É com indignação que denunciamos que um Juiz plantonista de Alagoas, a pedido de um dos denunciados nas reportagens, determinou a remoção das matérias, acompanhada de uma multa diária de mil reais em caso de não cumprimento.

Estamos ao lado da imprensa independente e comprometida com a verdade, condenando qualquer tentativa de silenciar a liberdade de expressão e a busca pela justiça. A sociedade tem o direito de ser informada, e não permitiremos que a censura prevaleça sobre os princípios fundamentais de uma sociedade democrática.

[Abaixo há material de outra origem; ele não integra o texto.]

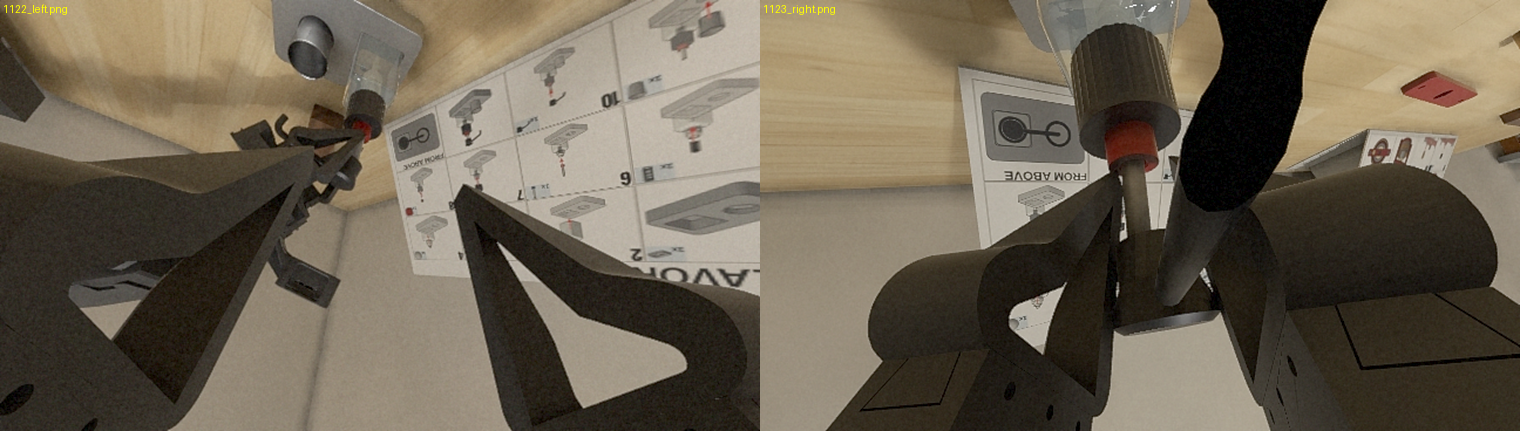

Reforçamos, assim, nosso compromisso inabalável com a defesa da liberdade de imprensa e informação, e permaneceremos vigilantes na luta contra a censura, em prol de uma sociedade justa e transparente”.

BOICOTE

O Movimento confirmou o boicote ao evento da Câmara Federal: “Com muita estranheza o MUVB constatou a sua ausência no Seminário convocado pelo presidente da Comissão Externa da Câmara, logo o movimento, ao lado de outros, que mais tem lutado pela participação das pessoas atingidas e pela centralidade das vítimas na busca de soluções para o maior desastre socioambiental urbano do mundo, causado pela Braskem. A ausência faz sentir que essa Comissão, talvez, não tenha o real interesse de apontar os verdadeiros problemas e nem propor as reais soluções, às vítimas já contempladas no mapa da Defesa Civil”.